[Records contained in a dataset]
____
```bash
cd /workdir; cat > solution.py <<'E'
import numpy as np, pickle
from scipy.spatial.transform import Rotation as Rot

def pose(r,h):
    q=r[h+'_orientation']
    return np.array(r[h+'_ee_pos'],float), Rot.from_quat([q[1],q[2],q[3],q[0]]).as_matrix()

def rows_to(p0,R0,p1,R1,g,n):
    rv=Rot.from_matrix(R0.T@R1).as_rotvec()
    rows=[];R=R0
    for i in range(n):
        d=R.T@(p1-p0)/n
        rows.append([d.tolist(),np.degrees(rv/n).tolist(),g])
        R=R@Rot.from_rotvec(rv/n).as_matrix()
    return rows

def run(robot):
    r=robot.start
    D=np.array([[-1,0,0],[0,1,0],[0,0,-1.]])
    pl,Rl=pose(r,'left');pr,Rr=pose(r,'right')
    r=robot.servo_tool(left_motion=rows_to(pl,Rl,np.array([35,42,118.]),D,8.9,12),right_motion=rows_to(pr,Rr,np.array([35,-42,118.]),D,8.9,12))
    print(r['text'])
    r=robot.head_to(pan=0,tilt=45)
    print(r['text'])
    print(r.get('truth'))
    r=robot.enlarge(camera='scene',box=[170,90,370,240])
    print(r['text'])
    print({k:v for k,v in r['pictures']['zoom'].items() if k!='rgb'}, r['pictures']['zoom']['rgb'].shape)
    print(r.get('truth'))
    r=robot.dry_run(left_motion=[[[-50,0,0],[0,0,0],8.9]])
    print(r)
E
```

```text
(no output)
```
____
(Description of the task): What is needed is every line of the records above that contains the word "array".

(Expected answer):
    return np.array(r[h+'_ee_pos'],float), Rot.from_quat([q[1],q[2],q[3],q[0]]).as_matrix()
    D=np.array([[-1,0,0],[0,1,0],[0,0,-1.]])
    r=robot.servo_tool(left_motion=rows_to(pl,Rl,np.array([35,42,118.]),D,8.9,12),right_motion=rows_to(pr,Rr,np.array([35,-42,118.]),D,8.9,12))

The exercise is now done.